Dans ces moments difficiles, nous devons aiguiser tous nos sens spirituels afin d’écouter la voix d’Hachem, celle qui fait jaillir les flammes, qui fuse dans l’espace et qui dit (Ezechiel, 16 : 6) : « Mais Je passai auprès de toi, Je te vis t’agiter dans ton sang, et Je te dis : « Vis dans ton sang ! Vis dans ton sang ! »
Hachem nous dévoile ainsi que lorsque le sang d’un juif est versé, Il ne s’en détourne pas, mais Il s’associe à notre peine et vient près de nous pour voir comment nous nous comportons dans le sang des tueries et des massacres, qui sont notre lot : tous ces millénaires d’exil, les décrets de 1648-1649, les innombrables pogroms commis dans tous les pays, les destructions et l’extermination de la Shoah, quand six millions de saints furent brûlés vivants dans les chambres à gaz etc…
Mais Hachem nous redonne du courage et nous dit à deux reprises : « Vis dans ton sang ! » « L’alliance des sangs » est une préparation à « l’alliance de vie » éternelle du peuple d’Israël, lors de la Délivrance future. Nous devons donc répéter les règles de la guerre et s’en souvenir dans ces moments.
Chaque nation, aussi forte soit-elle,lorsqu’elle part en guerre, sait qu’il n’y a pas de victoire sans victime. Et donc même nous, peuple d’Israël, nous sommes en guerre perpétuelle, une guerre pour la survie en tant que peuple d’Hachem, avec la Torah et les Mitsvot.
Notre guerre contre les nations du monde ne se conduit pas avec des bombes et des balles, des tanks et des avions. Au contraire, elle se poursuit, même dans les heures les plus sombres, avec la volonté de renforcer le lien et l’alliance entre nous et Hachem en étudiant encore plus intensément la Torah, en approfondissant notre service divin, en respectant avec encore plus d’intensité la Cacherout, et en accomplissant plus précisément les Mitsvot, sans dérive, sans compromission.
Les nations du monde et nos ennemis restent jaloux de ce lien, ils ne peuvent pas accepter le fait que nous nous glorifions dans l’accomplissement de la Torah et dans notre engagement envers les Mitsvot.

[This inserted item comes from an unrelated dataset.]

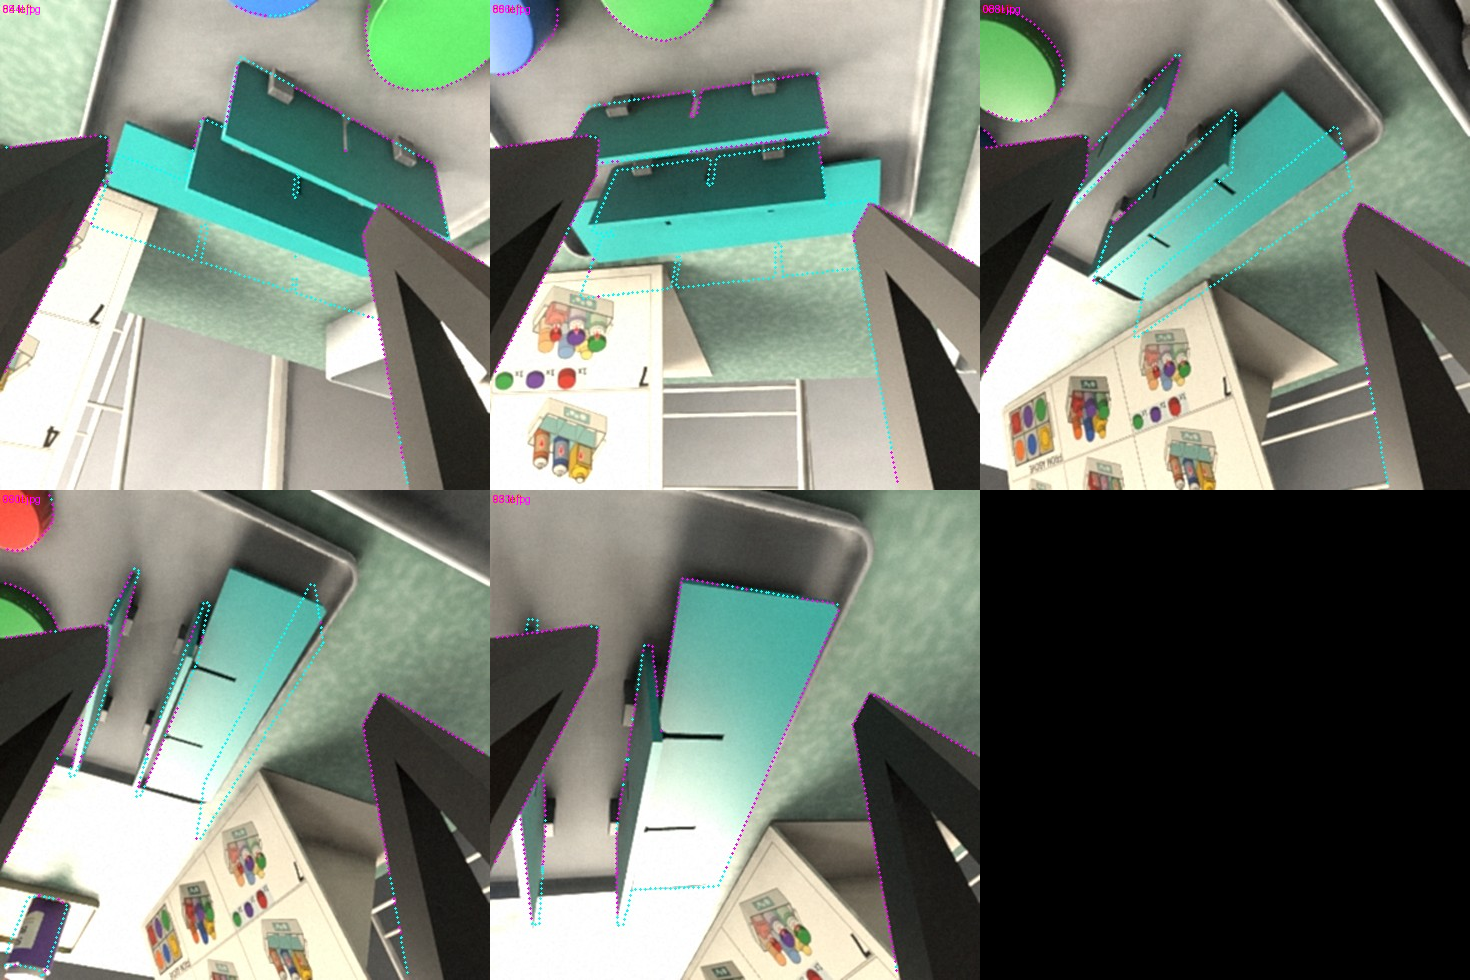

Ils mettent donc au défi ce lien en répandant notre sang, en espérant que cela sera suffisant pour déstabiliser notre résolution, affaiblir notre relation avec Hachem, et diminuer notre fierté juive.
Il nous incombe donc, comme l’ont fait nos ancêtres à travers les générations, de continuer à nous montrer forts, et de déclarer devant ceux qui cherchent à nous faire du mal :
« Vos plans de destruction sont comme inexistants et ne rompront jamais le pacte éternel « l’alliance des sangs » conclue avec Hachem il y a des millénaires, lorsque nous avons reçu la Torah. »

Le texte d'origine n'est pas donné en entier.